Fimela.com, Jakarta Ada sejumlah kalangan yang mengatakan kalau perfilman Indonesia perlu waktu 50 tahun untuk mengejar ketertinggalan dari negara lain, terutama Hollywood. Namun hal itu dibantah oleh aktor, sineas sekaligus tokoh perfilman Indonesia, Tino Saroengallo.
Pendapat itu dikemukakan oleh Tino sebagai salah seorang pembicara di acara Dialog Perfilman dengan tema ‘Kearifan Lokal Sebagai Kekuatan Film Indonesia di Tengah Penetrasi Budaya Asing’. Diskusi tersebut merupakan kerjasama Pusat Pengembangan Perfilman dengan Forum Wartawan Hiburan Indonesia (FORWAN) dan digelar di Hotel Santika Premiere, Slipi, Jakarta Barat, pada 24 Mei 2017.
“Saya berani mengatakan itu pendapat yang tidak tepat. Perfilman kita sekarang sudah maju. Ada banyak film yang bisa sampai ke festival internasional dan laris di luar negeri,” tutur Tino. “Kita tak kalah kreatif dari Hollywood atau negara lain, begitu juga dalam hal SDM. Sayangnya kita masih kalah jumlah SDM dan juga soal dana, beda jauh sama Hollywood yang memang film sudah jadi industri besar bagi mereka. Dua hal itu harus terus kita tingkatkan,” lanjut Tino Saroengallo.
Sedangkan soal kearifan lokal, menurut Tino, juga sudah banyak dimuat dalam film-film Indonesia produksi dulu maupun sekarang ini. Bahkan film nasional sekarang sudah banyak yang memakai bahasa daerah dalam produksi sebuah film, bukan sekedar selipan atau petikan saja. Menurut Tino, contohnya adalah film Turah yang seluruh dialognya mempergunakan bahasa Jawa Ngapak atau Tegal.
Film lainnya adalah Marlina: Si Pembunuh dalam Empat Babak karya Mouly Surya yang baru saja diputar di Cannes Film Festival 2017. Film yang dibintangi Marsha Timothy ini mengangkat budaya kekerasan di Sumba Barat yang patut diacungi jempol dan mendapat banyal pujian.

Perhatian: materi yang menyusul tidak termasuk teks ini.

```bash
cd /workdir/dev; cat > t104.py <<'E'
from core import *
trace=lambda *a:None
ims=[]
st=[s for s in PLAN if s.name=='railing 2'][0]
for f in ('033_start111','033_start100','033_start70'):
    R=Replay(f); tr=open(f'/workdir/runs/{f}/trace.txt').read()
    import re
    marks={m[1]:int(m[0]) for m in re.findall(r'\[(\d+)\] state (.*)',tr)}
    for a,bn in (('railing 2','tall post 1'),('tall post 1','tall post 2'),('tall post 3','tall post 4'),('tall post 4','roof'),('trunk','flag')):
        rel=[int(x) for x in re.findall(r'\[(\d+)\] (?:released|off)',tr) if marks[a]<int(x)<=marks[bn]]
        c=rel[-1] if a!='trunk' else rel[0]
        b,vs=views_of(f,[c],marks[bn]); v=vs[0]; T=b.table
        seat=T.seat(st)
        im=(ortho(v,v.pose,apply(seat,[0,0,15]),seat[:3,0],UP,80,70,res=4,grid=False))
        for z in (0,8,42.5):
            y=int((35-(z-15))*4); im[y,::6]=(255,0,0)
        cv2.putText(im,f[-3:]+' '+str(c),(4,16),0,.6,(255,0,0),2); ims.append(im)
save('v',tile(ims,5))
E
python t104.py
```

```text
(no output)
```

“Jangankan masyarakat di luar negeri, masyarakat kita saja mungkin belum banyak yang tahu kalau budaya kekerasan ala parang sebagai senjata yang dibawa sehari-hari masih berlaku di Sumba Barat,” tutur Tino. Hal senada juga dikatakan oleh Maman Wijaya selaku Kepala Pusat Pengembangan Perfilman Kementerian Pendidikan dan Kebudayaan (Kemendikbud). Menurut Maman, nilai kearifan lokal di film Indonesia banyak yang memenangkan penghargaan di ajang internasional.
Termasuk film Ziarah yang mendapat penghargaan Best Screenplay & Special Jury Award - ASEAN International Film Festival & Awards (AIFFA). Dalam kesempatan yang sama, anggota Forum Wartawan Hiburan Indonesia (FORWAN) Ahmad Syekhu menyampaikan kalau kearifan lokal lainnya yang bisa dimasukkan dalam film Indonesia adalah dengan mengeksplorasi kekayaan sumber daya alam Indonesia.
Ada banyak tempat indah di Indonesia yang dapat digunakan sebagai lokasi syuting. Untuk hal ini peran pemerintah sangat diperlukan terutama dalam memfasilitasi berbagai perijinan sehingga produksi film bisa berjalan dengan lancar. Sedangkan produser film dokumenter Cerita Dari Tapal Batas, Ichwan Persada memaparkan bahwa dengan keragaman dan kekayaan budaya yang kita miliki tak harus (merasa) menjadi bangsa yang kalah.
Kepala Bidang Perizinan dan Pengendalian Perfilman Pusat Pengembangan Perfilman Kemendikbud, Kholid Fathoni sebagai panitia penyelenggara berharap agar pelaku perfilman terus memasukkan nilai-nilai kearifan lokal di dalam film-film nasional. Dengan begitu film Indonesia selalu punya karakter kuat dan bisa jadi pembeda sekaligus keunggulan dari film produksi negara lain.